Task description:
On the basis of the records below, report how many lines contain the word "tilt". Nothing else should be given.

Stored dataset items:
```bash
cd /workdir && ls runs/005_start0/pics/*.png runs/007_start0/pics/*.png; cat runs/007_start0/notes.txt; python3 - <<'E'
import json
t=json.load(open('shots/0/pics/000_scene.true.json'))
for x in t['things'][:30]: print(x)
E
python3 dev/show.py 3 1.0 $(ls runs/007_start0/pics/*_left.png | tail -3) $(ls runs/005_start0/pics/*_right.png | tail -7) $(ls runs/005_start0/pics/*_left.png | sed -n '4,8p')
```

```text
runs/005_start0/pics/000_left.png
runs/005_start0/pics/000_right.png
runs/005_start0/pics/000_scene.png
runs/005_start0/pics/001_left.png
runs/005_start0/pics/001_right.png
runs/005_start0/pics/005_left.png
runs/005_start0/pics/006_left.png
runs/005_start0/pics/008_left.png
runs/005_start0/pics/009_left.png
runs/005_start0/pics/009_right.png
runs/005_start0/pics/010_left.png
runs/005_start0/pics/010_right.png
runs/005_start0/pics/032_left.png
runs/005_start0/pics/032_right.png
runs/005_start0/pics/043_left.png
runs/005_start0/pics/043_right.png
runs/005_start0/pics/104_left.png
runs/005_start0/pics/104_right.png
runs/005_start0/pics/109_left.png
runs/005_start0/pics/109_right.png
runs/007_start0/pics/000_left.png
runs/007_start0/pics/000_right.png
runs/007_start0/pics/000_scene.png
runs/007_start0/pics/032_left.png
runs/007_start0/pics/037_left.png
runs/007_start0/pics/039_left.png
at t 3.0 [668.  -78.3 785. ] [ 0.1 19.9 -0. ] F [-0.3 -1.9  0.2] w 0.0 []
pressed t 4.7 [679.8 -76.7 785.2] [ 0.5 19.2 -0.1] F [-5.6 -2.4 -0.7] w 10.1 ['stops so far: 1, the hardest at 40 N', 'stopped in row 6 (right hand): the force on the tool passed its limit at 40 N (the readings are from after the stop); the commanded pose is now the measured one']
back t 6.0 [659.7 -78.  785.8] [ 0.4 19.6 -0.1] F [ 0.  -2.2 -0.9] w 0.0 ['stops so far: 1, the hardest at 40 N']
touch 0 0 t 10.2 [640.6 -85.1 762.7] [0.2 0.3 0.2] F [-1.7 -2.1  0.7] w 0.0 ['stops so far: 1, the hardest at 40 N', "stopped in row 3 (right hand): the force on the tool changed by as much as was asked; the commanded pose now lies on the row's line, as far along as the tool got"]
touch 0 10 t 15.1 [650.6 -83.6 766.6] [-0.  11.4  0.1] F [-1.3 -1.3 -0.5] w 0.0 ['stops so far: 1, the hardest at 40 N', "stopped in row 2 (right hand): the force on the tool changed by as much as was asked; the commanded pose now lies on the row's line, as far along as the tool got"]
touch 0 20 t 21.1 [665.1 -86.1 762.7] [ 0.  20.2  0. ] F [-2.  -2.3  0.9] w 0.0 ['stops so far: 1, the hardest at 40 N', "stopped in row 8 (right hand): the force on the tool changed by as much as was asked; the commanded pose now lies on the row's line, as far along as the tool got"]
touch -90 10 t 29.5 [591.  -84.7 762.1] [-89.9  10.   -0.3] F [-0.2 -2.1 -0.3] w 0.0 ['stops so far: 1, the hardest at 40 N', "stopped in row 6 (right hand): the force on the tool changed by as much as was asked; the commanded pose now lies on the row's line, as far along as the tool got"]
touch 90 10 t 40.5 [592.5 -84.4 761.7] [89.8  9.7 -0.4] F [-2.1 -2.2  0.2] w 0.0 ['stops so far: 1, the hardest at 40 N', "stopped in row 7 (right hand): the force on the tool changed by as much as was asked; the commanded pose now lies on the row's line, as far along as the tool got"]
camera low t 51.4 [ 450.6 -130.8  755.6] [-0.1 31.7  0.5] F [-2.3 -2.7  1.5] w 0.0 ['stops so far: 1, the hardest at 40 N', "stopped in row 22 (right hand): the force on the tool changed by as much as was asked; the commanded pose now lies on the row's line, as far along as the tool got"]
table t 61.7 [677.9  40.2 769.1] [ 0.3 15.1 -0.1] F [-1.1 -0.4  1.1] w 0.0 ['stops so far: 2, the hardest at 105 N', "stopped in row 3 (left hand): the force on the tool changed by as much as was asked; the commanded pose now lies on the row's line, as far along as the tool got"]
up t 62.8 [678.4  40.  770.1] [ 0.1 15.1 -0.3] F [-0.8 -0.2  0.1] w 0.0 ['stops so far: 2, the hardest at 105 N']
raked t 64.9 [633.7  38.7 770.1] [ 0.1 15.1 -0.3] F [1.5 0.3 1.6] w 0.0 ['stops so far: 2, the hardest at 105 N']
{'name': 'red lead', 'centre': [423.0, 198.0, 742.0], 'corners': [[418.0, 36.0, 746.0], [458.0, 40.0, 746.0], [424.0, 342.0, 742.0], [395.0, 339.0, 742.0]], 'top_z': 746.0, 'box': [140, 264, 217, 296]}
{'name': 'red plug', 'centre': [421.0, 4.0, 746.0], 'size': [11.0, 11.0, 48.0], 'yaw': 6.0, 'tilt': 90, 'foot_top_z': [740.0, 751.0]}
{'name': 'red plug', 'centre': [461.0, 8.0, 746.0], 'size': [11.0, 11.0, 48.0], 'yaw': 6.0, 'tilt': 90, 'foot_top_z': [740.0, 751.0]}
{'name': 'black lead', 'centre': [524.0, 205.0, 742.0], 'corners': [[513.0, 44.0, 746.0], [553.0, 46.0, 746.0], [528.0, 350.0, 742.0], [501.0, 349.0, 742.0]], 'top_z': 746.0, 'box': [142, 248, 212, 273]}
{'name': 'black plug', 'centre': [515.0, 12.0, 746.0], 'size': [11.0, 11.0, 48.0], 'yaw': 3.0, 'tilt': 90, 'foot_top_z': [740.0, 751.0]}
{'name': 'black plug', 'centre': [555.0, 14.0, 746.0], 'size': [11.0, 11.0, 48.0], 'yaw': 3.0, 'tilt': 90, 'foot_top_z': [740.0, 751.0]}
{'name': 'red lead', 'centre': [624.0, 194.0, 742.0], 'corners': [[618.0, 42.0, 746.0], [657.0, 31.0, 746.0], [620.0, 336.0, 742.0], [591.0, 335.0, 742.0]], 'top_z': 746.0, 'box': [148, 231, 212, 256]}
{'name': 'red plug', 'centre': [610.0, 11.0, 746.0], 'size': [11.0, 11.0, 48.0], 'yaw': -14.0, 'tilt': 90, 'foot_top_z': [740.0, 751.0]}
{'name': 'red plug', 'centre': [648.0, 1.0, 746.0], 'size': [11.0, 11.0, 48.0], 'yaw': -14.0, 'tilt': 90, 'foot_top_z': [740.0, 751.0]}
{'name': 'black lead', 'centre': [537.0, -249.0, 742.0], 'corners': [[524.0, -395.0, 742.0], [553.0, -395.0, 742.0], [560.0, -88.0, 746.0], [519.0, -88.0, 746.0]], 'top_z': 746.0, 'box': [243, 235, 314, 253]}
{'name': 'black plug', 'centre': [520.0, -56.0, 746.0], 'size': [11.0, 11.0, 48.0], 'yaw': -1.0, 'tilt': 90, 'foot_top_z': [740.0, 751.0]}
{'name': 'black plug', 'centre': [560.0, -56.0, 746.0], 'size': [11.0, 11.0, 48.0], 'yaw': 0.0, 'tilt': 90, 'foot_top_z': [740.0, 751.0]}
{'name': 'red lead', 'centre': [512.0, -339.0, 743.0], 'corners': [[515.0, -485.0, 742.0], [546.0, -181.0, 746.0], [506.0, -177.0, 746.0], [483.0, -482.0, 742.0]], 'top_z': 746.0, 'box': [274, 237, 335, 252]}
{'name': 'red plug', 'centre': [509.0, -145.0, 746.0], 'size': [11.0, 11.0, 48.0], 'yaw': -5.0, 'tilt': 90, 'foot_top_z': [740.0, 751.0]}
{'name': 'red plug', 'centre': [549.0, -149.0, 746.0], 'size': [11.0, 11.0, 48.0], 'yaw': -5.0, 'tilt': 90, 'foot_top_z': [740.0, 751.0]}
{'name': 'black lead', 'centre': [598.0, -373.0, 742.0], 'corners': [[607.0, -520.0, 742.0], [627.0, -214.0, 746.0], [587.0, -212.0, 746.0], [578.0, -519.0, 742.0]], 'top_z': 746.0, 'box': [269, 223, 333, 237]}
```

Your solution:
10